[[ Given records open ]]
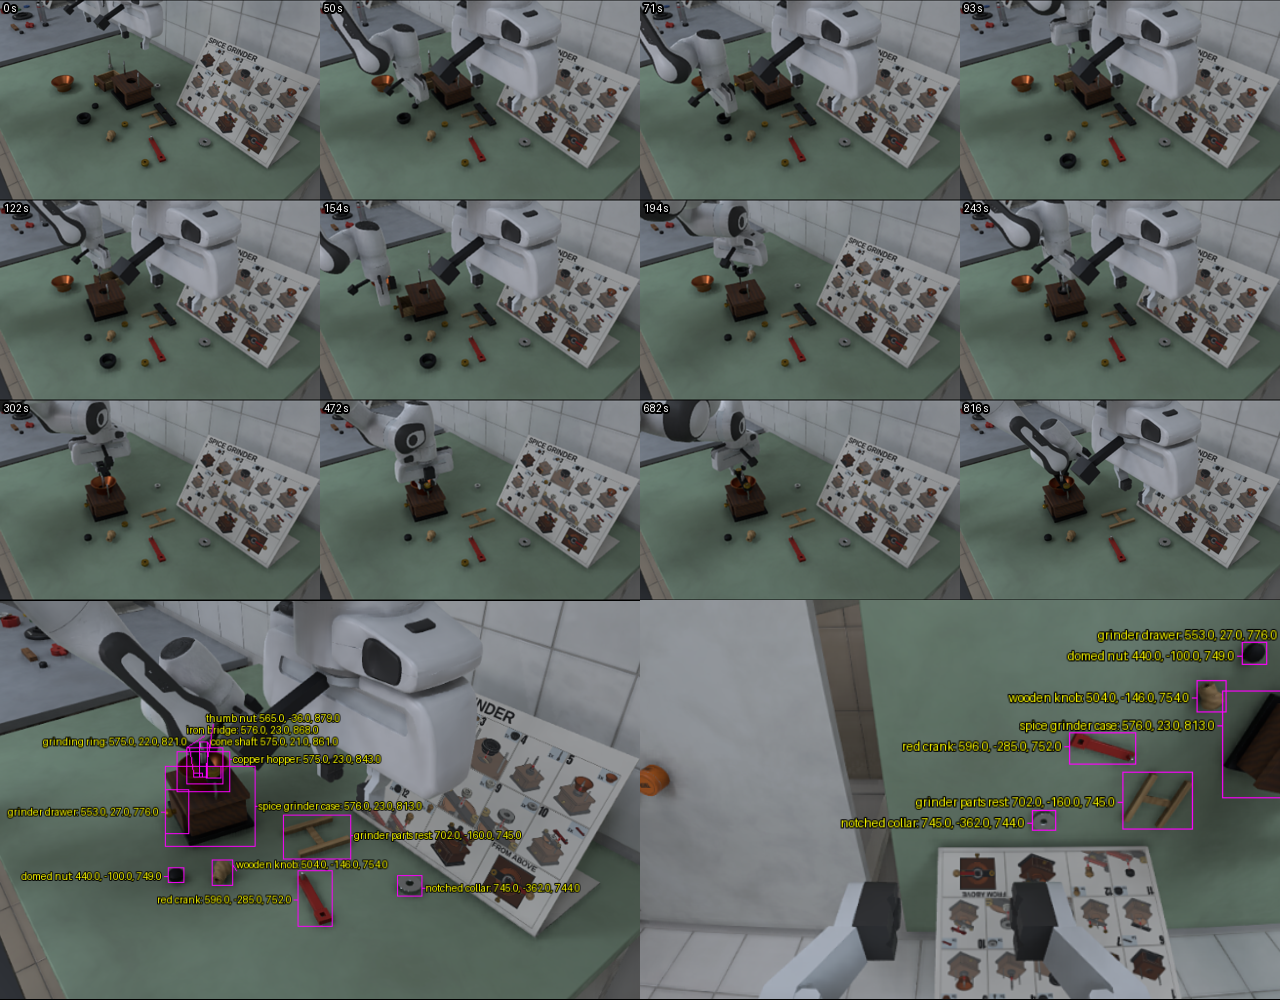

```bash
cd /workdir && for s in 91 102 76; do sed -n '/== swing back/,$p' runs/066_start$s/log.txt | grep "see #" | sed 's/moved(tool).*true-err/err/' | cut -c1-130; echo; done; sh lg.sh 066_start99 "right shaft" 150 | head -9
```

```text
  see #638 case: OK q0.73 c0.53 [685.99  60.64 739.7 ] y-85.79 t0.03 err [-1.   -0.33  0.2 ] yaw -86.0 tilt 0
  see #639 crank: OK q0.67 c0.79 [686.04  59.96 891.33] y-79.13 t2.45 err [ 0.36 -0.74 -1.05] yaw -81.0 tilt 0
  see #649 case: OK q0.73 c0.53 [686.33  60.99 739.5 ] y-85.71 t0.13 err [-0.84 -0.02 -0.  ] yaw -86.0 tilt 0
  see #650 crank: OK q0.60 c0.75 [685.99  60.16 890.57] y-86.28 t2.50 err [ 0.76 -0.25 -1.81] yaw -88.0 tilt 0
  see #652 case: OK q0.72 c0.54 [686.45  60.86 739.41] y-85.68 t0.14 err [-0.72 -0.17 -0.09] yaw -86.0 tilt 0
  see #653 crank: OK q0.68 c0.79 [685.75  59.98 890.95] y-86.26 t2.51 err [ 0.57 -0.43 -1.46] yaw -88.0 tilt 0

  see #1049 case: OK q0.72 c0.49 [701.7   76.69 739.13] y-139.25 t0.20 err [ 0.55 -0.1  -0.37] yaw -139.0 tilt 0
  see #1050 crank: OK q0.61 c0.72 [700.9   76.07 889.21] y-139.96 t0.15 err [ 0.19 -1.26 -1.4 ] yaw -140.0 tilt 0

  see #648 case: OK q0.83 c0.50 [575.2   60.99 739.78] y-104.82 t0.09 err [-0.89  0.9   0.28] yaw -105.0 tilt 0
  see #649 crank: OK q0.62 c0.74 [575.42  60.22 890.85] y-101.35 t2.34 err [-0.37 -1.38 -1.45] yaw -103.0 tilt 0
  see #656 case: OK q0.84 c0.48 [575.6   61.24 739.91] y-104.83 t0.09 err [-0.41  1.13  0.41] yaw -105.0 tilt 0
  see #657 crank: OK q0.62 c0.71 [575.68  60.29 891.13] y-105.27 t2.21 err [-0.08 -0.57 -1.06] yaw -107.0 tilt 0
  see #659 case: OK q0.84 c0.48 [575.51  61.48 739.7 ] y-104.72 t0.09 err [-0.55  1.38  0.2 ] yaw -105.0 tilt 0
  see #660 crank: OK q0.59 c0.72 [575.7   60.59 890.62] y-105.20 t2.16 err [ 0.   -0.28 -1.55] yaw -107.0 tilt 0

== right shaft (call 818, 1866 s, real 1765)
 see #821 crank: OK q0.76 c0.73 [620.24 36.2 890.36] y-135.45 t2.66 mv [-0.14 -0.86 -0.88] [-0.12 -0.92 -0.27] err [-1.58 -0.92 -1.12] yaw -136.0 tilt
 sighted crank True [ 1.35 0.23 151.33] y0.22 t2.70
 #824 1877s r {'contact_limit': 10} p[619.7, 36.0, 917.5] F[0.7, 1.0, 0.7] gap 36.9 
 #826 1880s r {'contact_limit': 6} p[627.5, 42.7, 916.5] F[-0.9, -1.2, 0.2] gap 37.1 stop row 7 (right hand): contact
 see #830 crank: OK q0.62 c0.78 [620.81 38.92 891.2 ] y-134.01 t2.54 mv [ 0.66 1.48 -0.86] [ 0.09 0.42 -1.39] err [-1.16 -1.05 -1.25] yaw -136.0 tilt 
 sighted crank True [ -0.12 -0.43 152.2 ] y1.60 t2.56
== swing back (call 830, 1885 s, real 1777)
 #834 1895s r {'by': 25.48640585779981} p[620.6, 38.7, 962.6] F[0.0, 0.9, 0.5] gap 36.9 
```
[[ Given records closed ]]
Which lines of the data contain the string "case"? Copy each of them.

  see #638 case: OK q0.73 c0.53 [685.99  60.64 739.7 ] y-85.79 t0.03 err [-1.   -0.33  0.2 ] yaw -86.0 tilt 0
  see #649 case: OK q0.73 c0.53 [686.33  60.99 739.5 ] y-85.71 t0.13 err [-0.84 -0.02 -0.  ] yaw -86.0 tilt 0
  see #652 case: OK q0.72 c0.54 [686.45  60.86 739.41] y-85.68 t0.14 err [-0.72 -0.17 -0.09] yaw -86.0 tilt 0
  see #1049 case: OK q0.72 c0.49 [701.7   76.69 739.13] y-139.25 t0.20 err [ 0.55 -0.1  -0.37] yaw -139.0 tilt 0
  see #648 case: OK q0.83 c0.50 [575.2   60.99 739.78] y-104.82 t0.09 err [-0.89  0.9   0.28] yaw -105.0 tilt 0
  see #656 case: OK q0.84 c0.48 [575.6   61.24 739.91] y-104.83 t0.09 err [-0.41  1.13  0.41] yaw -105.0 tilt 0
  see #659 case: OK q0.84 c0.48 [575.51  61.48 739.7 ] y-104.72 t0.09 err [-0.55  1.38  0.2 ] yaw -105.0 tilt 0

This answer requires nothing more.